不管是不是對的,一個八歲的孩子能夠這麽了解明製的優勢,劣勢,並且能過做出考量,態度堅定,就已經不是一個平凡的孩子了。
而朱壽,陳瀛,包括抱著父親的張懋三人都是目瞪口呆。
朱壽,陳瀛兩人久居軍營,對於下麵的軍戶衛所,了解甚多,按照曆朝之變革,也知道軍戶衛所製長久不了,可他們都是到了四十多歲才看清楚這一點,而陛下卻是發現了其中之端倪,天縱英才也不為過。
張懋對此事不了解,隻覺得小皇帝果然像坊市中傳的那樣,天資聰慧,沉穩機敏,跟自己父親的對話,深奧無比。
張輔直直的看著朱見深,但眼睛中的朱見深的模樣越來越模糊……
張保看到後,知道張輔有些堅持不住了,也顧不上朱見深訓斥,趕忙插了過來:“陛下,陛下,英國公累了,要休息,陛下,快隨奴婢離開。
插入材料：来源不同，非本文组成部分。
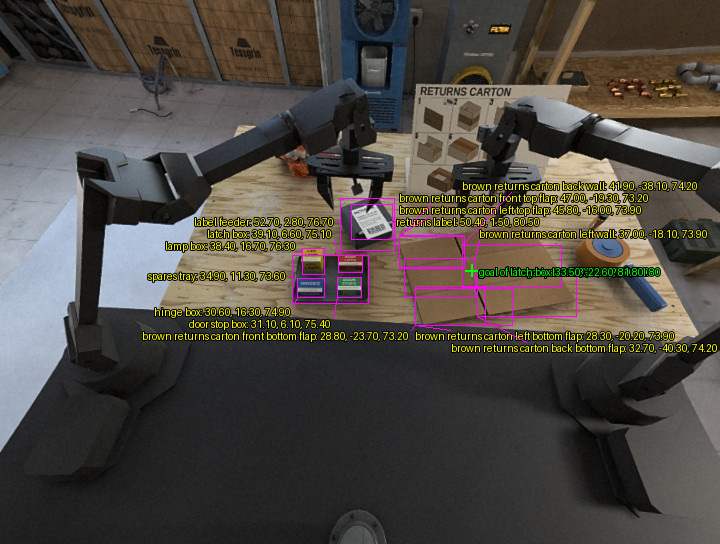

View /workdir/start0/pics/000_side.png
”
在張保看來,生死之事,小皇帝還是要晚一些知道,若是看到了英國公咽氣,定會受到刺激震撼。
朱見深眼淚已經流了出來。
他知道庇護大明五十年的張輔將要離開這個世界了。
他並沒有訓斥張保,而是輕聲說道:“國公爺爺好好休息,朕,朕走了。”
陳瀛,朱壽等人也顧不上禮儀了,迅速走到病榻之前,擋住了朱見深的視線。
人生無限好,隻是近黃昏。
小皇帝是新升的驕陽,怎能那麽快見到晚霞呢……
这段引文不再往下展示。